2. The gospel tells you that your body means something.
The secular world has two contradictory messages about the body. Their first message to you is that your body is everything (worship it, display it, optimize it). On the other hand, they also teach you that your body is nothing. “It’s just matter, do whatever you want with it!” As a Christian, refuse both.
Your body is not a billboard. Your body is not your personal property to deploy however you see fit. It is the temple of the Holy Spirit (1 Corinthians 6:19-20), bought with a price, and destined for resurrection. Can there be a more glorious declaration about the glory of the human body than there is in God the Son becoming flesh and dwelling among us?

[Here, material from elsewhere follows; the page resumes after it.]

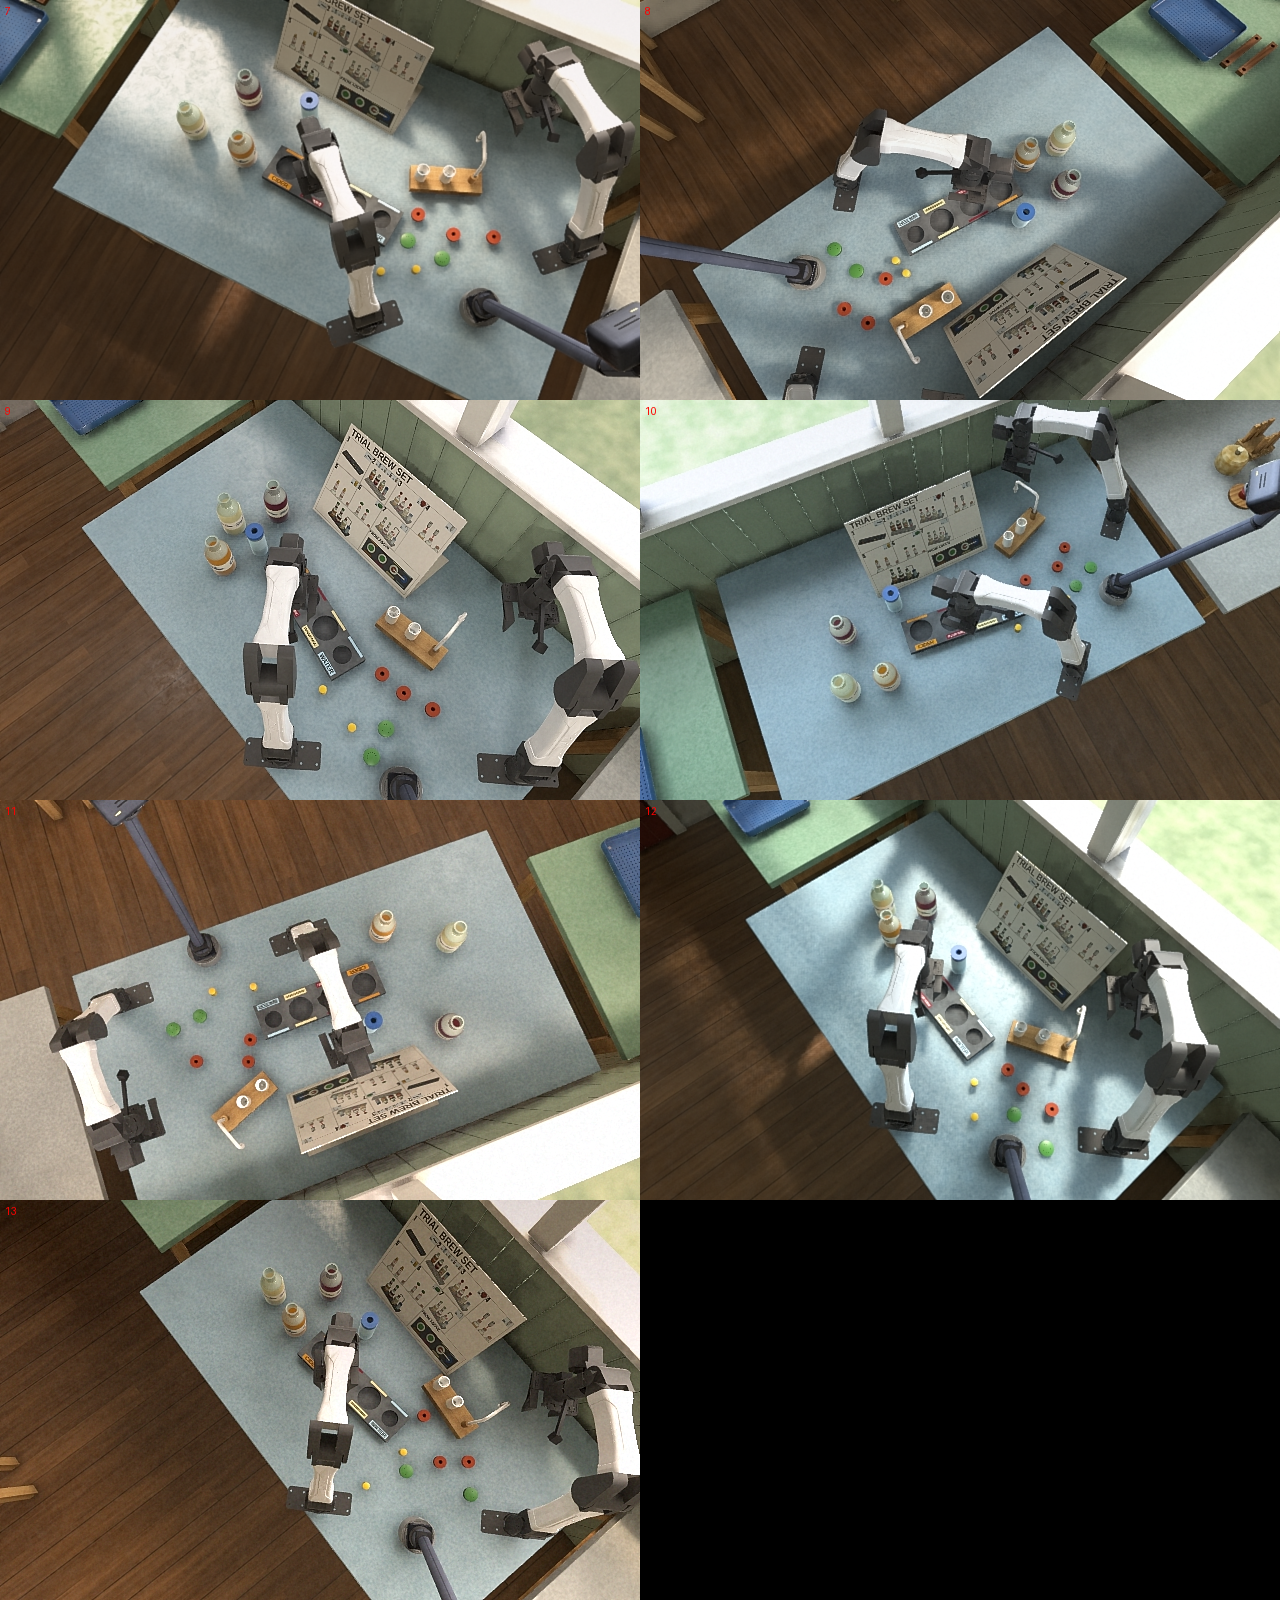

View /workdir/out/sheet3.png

If the Son has eternally taken to Himself a human nature, that means that your body is worth honoring, because it too will remain forever yours in the resurrection. It also means that how you present yourself to the world is a theological statement, whether you intend it to be or not.
Theology is the crowning jewel of all sciences; it is everywhere and speaks into everything — even the clothes you wear.
3. The gospel tells you that love considers others.
The most tense dimension of the modesty conversation is neighbor-love. Paul’s ethic in Romans 14-15 is relentlessly other-oriented. There, he commands the strong to bear with the weak, and teaches us that nobody should live for themselves.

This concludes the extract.